Nicod is convinced this wooden artifact is a handle for some kind of tool. It fits perfectly in his hand.

blue gloved hand holding a twisted pale wooden handle
A smooth, twisted piece of wood that Nicod believes to be the handle of an ancient tool. (Morgan McFall-Johnsen)

It's from the Iron Age. Nicod speculated that it was the handle of a hooked blade for cutting back plants. Whatever it is, it's impeccably preserved.

"These are exceptional wooden objects that would have been destroyed elsewhere," he said.

Many objects are vulnerable once the ice around them melts. Archaeologists have to hurry.

woman wearing large backpack with poles sticking out the top crouches on crunchy textured ice looking at a bone laying on the ground with mountain peaks in the background
Archaeologists uncover mule bones on the Theodule glacier in Switzerland, near Zermatt. (© Sophie Providoli)

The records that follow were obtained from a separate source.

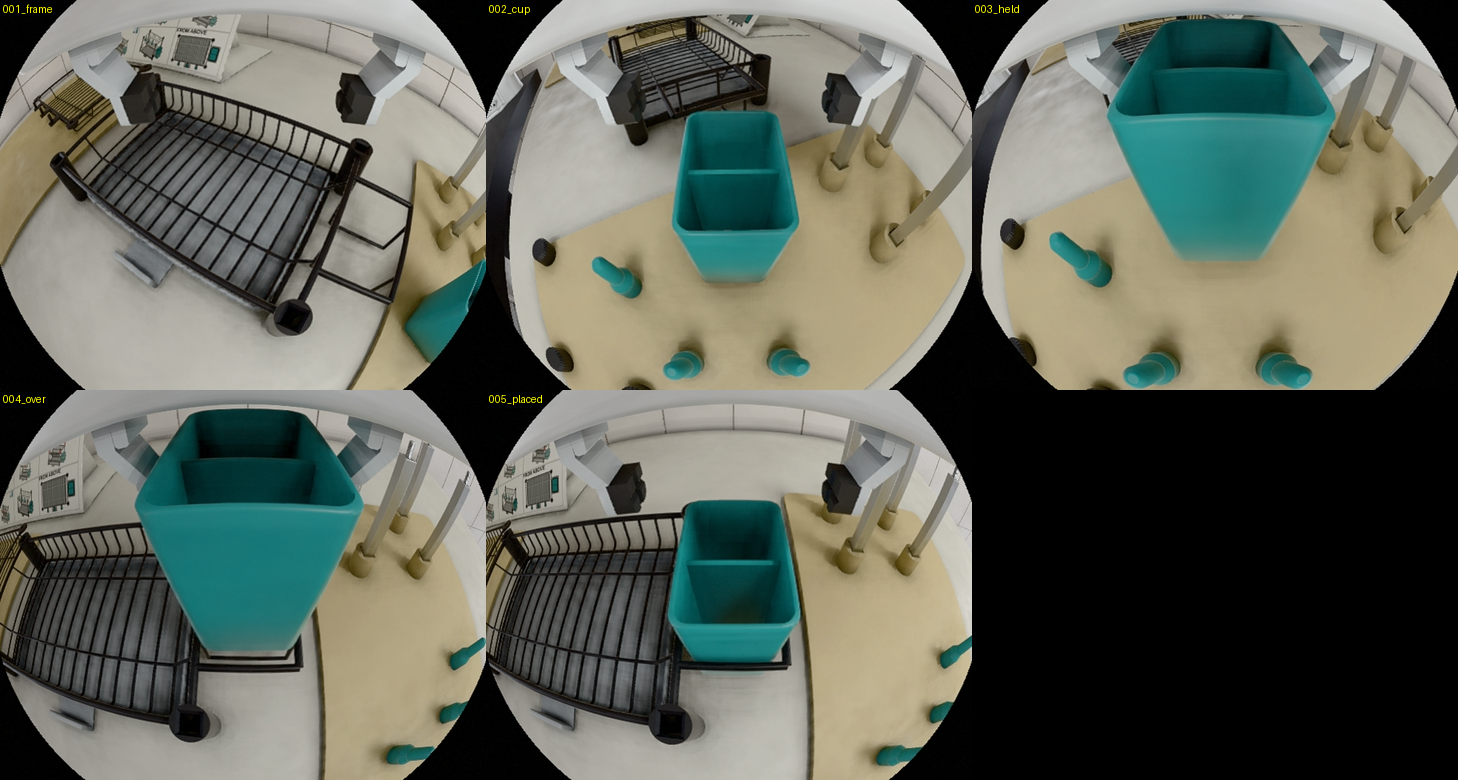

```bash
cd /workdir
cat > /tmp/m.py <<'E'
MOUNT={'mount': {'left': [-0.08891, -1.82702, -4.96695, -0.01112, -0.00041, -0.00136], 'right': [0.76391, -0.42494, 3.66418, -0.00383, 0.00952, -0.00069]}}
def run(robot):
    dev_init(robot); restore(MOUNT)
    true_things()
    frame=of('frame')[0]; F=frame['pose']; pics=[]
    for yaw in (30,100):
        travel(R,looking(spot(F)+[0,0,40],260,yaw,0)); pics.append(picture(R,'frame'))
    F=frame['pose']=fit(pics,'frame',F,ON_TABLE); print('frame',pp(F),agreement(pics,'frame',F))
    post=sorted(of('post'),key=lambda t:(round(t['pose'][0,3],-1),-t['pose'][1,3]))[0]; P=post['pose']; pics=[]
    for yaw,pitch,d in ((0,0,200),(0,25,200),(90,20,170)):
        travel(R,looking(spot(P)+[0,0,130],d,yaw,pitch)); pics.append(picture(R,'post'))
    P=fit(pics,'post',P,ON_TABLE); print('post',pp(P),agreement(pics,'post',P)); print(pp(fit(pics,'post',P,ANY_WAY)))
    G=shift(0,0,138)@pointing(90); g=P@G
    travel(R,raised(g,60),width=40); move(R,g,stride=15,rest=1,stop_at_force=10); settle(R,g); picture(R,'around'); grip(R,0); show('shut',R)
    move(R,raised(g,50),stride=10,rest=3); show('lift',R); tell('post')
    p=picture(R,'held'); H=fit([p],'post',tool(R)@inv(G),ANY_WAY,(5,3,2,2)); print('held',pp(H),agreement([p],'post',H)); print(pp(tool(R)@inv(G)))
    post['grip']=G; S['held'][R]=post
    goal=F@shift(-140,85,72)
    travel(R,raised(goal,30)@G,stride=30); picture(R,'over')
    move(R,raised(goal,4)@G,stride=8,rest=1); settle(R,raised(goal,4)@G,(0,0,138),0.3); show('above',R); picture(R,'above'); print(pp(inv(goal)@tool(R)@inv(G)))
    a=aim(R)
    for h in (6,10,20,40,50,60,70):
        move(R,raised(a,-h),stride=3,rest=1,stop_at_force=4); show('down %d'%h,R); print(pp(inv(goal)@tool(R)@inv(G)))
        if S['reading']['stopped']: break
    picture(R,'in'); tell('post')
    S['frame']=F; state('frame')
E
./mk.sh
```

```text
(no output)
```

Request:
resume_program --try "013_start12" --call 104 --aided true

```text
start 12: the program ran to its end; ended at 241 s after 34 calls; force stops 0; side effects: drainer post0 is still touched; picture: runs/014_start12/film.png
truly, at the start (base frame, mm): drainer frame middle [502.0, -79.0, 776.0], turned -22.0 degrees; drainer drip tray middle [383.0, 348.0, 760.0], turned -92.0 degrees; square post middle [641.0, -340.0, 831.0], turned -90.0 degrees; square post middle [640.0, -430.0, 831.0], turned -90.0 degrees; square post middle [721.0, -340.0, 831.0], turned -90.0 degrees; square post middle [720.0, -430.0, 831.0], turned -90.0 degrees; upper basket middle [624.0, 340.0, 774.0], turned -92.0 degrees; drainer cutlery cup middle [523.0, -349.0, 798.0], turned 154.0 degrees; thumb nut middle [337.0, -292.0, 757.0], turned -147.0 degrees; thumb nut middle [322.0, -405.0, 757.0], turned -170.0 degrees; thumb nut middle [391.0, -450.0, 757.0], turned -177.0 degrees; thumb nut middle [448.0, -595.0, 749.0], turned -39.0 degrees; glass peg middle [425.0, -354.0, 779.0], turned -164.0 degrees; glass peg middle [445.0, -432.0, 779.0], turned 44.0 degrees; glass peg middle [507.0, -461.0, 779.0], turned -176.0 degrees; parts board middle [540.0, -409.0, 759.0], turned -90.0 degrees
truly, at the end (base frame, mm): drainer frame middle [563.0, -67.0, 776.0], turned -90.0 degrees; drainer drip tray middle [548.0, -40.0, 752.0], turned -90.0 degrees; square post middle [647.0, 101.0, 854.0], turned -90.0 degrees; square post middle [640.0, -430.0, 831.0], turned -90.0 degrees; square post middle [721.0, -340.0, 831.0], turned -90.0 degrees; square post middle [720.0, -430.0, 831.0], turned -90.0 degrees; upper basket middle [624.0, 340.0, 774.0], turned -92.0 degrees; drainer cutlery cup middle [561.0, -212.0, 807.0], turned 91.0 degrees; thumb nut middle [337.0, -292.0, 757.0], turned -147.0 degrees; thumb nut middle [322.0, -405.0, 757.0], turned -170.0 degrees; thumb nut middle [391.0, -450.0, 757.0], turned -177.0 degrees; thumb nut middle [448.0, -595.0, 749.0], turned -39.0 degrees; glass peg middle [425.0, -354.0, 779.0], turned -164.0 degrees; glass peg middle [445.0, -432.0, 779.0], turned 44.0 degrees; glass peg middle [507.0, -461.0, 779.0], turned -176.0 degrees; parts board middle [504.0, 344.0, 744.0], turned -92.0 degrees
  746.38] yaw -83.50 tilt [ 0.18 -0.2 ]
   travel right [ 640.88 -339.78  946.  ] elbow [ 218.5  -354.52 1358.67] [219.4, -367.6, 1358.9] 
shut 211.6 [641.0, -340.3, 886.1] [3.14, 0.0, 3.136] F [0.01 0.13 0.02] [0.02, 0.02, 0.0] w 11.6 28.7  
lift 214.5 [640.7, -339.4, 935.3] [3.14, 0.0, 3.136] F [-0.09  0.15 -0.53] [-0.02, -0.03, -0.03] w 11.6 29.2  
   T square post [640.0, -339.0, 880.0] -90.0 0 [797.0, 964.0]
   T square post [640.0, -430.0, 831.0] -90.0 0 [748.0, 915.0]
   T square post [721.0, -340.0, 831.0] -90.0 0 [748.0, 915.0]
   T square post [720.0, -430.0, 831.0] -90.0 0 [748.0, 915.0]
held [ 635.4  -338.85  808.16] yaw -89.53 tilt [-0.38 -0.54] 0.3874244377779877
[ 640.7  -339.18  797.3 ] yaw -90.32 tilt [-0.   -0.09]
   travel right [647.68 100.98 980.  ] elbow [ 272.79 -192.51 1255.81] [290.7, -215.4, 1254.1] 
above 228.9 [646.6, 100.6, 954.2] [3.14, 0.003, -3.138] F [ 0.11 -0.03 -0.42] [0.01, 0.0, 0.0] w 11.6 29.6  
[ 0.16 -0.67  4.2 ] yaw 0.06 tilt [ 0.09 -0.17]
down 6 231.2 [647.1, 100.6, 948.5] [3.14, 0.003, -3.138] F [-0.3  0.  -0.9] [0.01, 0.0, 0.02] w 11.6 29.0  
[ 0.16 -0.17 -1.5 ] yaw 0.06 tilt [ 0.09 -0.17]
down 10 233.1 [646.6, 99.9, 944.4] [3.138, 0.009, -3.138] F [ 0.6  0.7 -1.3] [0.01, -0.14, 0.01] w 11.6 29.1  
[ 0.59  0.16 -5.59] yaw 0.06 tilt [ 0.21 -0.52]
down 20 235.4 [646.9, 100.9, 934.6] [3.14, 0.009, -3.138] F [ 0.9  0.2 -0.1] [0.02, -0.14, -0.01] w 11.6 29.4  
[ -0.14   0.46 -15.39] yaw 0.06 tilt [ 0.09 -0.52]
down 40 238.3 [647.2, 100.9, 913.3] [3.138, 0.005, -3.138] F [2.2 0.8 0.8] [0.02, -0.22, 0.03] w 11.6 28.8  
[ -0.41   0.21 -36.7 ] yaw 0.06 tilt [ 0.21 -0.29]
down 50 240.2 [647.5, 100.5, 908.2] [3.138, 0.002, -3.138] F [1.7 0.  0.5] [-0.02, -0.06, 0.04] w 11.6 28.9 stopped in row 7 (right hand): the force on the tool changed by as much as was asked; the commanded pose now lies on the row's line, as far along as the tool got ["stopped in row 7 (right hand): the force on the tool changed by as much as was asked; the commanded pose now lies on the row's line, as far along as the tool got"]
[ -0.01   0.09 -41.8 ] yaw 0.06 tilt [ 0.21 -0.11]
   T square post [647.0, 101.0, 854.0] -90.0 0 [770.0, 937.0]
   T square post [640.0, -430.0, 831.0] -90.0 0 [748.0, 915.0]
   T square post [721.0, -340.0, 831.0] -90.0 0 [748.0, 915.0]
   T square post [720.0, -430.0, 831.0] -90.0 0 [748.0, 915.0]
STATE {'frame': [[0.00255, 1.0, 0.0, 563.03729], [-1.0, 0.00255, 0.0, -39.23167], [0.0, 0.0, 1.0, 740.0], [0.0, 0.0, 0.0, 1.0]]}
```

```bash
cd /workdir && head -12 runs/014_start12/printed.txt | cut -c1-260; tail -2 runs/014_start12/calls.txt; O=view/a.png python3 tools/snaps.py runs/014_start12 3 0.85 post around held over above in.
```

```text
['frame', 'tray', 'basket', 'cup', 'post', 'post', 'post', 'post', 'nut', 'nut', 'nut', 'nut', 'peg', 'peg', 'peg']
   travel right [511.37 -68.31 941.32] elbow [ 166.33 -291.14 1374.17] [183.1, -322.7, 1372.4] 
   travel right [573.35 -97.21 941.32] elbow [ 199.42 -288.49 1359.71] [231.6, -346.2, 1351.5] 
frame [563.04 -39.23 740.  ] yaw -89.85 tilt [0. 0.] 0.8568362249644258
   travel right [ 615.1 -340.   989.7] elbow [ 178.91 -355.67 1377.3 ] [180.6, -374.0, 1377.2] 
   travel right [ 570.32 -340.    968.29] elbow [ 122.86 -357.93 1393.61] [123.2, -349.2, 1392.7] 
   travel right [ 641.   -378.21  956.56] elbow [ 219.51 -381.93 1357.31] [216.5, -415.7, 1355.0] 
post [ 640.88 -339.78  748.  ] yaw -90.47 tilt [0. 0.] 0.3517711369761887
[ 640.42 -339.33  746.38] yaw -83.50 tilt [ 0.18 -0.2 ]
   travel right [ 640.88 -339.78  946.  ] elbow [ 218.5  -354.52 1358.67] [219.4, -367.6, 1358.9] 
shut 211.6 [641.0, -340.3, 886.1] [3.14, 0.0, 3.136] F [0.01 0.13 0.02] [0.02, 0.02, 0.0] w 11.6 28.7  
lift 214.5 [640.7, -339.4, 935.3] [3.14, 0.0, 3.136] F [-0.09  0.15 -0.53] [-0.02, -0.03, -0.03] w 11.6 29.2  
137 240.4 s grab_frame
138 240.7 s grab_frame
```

Once they melt out to the surface of a glacier, leather and other organic materials can be destroyed by the elements and the meltwater in just two years, Andenmatten said.

Some of the wood sticks from the Col Collon, for example, had fungus growing on them. In glacial archaeology, that's an emergency. They had to dry the wood as quickly as possible, then put it in an anoxic (oxygen-deprived) chamber for several weeks to kill the fungus.

"You have to have a rapid response, which is problematic for glacial archaeology," Andenmatten said.

To help save as many objects as possible, the archaeologists created an app for hikers to report their findings.

a long miniature wooden barrel with a hole in the center laid on white wrapping material
Archaeologists believe this small barrel was used to carry wine. (Morgan McFall-Johnsen)

The IceWatcher app is an example of a growing practice of citizen science, where researchers recruit enthusiasts to help them collect information in the field.

Hikers reported about 30 discoveries on the app in its first two years, according to Andenmatten. About half of those discoveries were recent human remains or old bombs, which became the police's responsibility, while the rest have been interesting finds for the archaeologists, he said.

Some objects that melt out may not be found until they've decomposed.

"We say that glacial archaeology is to find a needle in an iceberg," Andenmatten said.

"I think the citizen science is a good solution," he added.